Chez la famille Puyo Puyo, on sait fréquemment se renouveler, afin de ne jamais avoir l’impression qu’un nouvel épisode ne vaut pas le coup, ni le coût. Au travers de Puyo Puyo Champions, l’on devrait pouvoir s’en assurer, puisqu’il propose justement 2 facettes qui se complètent. D’une part Puyo Puyo 2 et de l’autre Puyo Puyo Fever.

La fièvre du samedi Puyo

La saga Puyo Puyo, fait partie des puzzles simples à saisir, qui possèdent à la fois une large marge de progression. Et rien qu’en lançant le jeu, Puyo Puyo Champions met cet adage en exergue, puisqu’il propose d’immédiatement se jeter dans une partie de Puyo Puyo 2 ou Puyo Puyo Fever. Sans même transiter par le menu. Vers lequel l’on peut néanmoins se rendre, en tant que troisième choix. Mais ce côté jeu immédiat, colle tout à fait à ce que l’on ressent quand on se plonge dans n’importe quel volet de la franchise. Et cette entrée en matière la place on ne peut mieux en avant. D’où l’envie de vous la confier.

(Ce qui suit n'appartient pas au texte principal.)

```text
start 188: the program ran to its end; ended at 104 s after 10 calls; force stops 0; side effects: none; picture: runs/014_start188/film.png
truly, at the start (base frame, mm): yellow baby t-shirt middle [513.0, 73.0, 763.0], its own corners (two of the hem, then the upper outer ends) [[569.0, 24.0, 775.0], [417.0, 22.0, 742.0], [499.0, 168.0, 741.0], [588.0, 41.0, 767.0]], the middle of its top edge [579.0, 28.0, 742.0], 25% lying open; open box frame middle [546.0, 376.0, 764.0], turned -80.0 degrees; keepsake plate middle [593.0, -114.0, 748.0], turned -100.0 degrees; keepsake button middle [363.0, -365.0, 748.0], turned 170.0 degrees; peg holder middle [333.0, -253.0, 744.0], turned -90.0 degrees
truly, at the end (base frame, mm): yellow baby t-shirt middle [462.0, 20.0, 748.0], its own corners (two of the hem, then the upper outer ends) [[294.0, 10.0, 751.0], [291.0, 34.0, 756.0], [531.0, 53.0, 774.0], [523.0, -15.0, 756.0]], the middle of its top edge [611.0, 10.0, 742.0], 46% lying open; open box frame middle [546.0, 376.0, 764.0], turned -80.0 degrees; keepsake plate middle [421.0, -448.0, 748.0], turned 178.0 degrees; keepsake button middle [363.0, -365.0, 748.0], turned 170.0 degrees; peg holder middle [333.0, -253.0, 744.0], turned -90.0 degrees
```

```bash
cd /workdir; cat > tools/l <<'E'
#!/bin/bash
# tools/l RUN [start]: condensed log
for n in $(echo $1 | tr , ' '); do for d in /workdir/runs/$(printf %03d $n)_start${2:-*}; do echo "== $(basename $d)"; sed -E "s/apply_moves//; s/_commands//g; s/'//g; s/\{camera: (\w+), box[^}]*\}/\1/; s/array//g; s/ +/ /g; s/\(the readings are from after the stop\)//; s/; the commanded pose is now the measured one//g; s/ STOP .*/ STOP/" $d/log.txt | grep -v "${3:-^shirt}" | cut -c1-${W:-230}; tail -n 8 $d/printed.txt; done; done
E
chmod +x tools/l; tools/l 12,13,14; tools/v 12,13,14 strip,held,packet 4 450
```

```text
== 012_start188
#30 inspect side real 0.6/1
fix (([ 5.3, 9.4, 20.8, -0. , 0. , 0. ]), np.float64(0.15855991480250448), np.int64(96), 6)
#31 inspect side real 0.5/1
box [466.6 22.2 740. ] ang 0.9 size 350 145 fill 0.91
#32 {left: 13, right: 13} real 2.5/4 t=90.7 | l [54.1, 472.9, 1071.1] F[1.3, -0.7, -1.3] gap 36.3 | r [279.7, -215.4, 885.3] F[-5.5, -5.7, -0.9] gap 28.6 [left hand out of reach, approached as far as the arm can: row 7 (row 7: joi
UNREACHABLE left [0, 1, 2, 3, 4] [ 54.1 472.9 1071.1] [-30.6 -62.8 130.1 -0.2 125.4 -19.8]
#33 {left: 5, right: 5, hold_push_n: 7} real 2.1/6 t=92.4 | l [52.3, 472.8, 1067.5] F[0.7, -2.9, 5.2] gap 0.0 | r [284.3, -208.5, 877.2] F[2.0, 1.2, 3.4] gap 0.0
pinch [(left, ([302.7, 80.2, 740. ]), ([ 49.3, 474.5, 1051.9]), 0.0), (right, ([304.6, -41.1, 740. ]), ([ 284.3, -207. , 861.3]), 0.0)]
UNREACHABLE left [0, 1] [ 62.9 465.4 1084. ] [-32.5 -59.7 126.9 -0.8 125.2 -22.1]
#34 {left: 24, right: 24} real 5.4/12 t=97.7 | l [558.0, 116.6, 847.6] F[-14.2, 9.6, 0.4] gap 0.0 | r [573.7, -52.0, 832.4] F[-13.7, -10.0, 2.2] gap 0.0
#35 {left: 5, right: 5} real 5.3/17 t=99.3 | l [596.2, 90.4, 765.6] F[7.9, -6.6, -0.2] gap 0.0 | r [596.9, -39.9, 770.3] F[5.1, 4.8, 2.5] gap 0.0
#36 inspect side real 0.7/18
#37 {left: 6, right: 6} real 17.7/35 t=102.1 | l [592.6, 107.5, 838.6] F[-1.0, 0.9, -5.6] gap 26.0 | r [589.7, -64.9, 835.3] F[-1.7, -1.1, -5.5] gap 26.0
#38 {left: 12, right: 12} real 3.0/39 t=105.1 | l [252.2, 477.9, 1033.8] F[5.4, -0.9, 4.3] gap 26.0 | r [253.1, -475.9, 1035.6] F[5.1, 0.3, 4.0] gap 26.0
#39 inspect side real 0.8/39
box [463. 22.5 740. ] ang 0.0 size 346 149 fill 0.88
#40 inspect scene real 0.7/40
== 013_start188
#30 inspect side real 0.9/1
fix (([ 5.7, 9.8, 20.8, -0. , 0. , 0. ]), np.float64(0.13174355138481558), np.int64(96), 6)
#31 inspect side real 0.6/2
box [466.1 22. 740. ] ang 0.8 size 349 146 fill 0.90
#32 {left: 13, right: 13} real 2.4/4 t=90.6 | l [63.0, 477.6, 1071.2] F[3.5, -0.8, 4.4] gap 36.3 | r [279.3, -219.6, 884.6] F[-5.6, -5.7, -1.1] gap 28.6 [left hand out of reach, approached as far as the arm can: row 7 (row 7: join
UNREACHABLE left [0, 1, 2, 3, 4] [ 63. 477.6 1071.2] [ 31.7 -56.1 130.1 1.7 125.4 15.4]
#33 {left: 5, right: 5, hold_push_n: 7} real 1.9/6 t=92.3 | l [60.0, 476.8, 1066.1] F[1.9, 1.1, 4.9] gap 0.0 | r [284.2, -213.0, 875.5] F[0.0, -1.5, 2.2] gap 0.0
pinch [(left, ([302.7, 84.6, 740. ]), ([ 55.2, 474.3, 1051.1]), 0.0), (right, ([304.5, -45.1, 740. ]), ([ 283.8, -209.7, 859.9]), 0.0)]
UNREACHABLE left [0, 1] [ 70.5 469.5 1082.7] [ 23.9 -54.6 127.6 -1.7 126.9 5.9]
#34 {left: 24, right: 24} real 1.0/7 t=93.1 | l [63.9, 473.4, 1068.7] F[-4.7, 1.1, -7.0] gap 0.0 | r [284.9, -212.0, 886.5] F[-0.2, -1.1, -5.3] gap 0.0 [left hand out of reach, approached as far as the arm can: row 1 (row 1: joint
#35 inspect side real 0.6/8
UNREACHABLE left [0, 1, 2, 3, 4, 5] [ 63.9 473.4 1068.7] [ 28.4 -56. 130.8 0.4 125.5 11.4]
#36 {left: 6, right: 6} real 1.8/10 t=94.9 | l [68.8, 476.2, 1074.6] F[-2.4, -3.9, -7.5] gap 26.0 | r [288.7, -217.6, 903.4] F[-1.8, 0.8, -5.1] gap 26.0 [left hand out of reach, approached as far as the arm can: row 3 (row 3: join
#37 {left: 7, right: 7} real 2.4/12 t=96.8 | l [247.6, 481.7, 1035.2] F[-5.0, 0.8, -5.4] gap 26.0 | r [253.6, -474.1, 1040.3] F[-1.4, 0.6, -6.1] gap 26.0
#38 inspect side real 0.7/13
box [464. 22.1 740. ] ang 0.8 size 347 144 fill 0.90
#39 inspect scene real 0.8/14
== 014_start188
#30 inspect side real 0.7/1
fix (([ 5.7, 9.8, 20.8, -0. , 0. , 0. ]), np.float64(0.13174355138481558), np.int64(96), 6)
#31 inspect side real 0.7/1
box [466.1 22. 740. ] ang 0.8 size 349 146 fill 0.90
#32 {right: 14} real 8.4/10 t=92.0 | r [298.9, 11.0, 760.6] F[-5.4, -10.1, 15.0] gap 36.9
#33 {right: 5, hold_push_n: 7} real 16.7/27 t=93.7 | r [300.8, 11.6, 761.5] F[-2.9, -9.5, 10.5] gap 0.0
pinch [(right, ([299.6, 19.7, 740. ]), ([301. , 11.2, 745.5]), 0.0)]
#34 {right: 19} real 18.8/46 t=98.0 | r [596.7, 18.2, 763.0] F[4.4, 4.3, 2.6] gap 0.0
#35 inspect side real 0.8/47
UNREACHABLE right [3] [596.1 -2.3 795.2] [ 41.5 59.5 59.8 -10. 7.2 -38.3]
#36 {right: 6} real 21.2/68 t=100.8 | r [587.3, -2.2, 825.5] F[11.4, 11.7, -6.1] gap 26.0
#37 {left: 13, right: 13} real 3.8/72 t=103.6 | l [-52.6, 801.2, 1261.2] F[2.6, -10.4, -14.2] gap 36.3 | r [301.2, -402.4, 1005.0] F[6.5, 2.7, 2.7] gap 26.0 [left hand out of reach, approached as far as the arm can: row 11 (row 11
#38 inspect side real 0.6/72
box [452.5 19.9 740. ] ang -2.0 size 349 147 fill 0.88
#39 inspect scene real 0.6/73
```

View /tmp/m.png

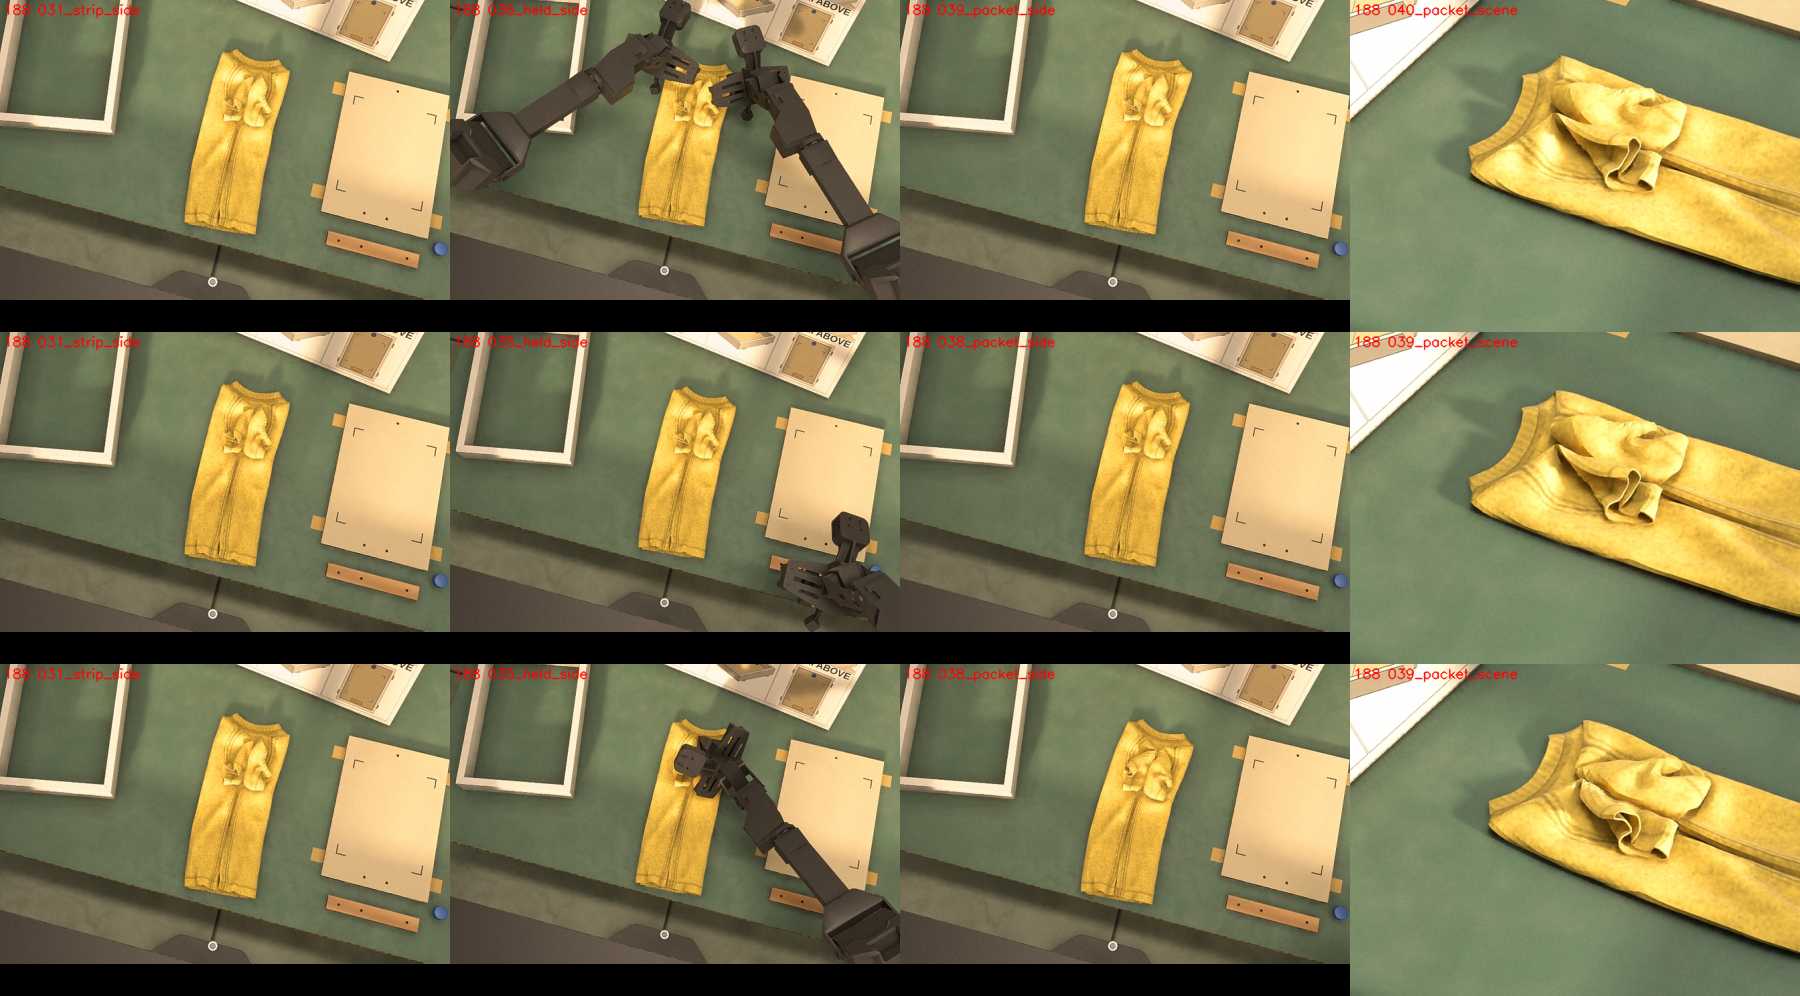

Une fois en action, le principe reste immuable et tout aussi efficace qu’habituellement. On associe au minimum 3 puyos d’une même couleur, afin de les faire disparaitre, en vue de glaner des points. Mais évidemment, il vaudra mieux réussir des combinaisons avec davantage d’éléments. Voire réussir des combos simultanément, grâce à un Puyo double avec d’un côté, un coloris, et un autre du côté opposé. Ou mieux encore, créer des réactions en chaine, après le déclenchement d’une combinaison réussie. Ce qui au travers du pendant Fever, peut être magnifié justement par le déclenchement de la phase du même nom. Cette dernière vous enchainant des tableaux différents du votre, qui reçoivent une et éventuellement plusieurs pièces si vous n’y arrivez pas avec la première, prévue(s) pour provoquer un effet dominos. Et donc enfiler les associations concluantes.

Sie sind die masters

Bien qu’en solo l’on s’éclate déjà et vise le meilleur score, le multi permet d’autres approches. Puisqu’au sein des parties, l’on pourra voir envoyés des blocs gênants à notre ou nos adversaire(s). Un moment faisant toujours grandir l’hilarité, au-delà de l’acharnement pour l’emporter par la destruction des puyos classiques. On peut ainsi s’y adonner aussi bien face à l’intelligence artificielle, qu’en local jusqu’à 4 en même temps, voire en ligne. Avec évidemment des duels et éventuellement des batailles en quatuor chacun(e) pour soi. Mais l’on peut également privilégier l’enchainement d’opposant(e)s en continu. En somme, un mode survie addictif quand l’on est seul(e). L’organisation de tournois jusqu’à 8 est par ailleurs directement prévue dans Puyo Puyo Champions.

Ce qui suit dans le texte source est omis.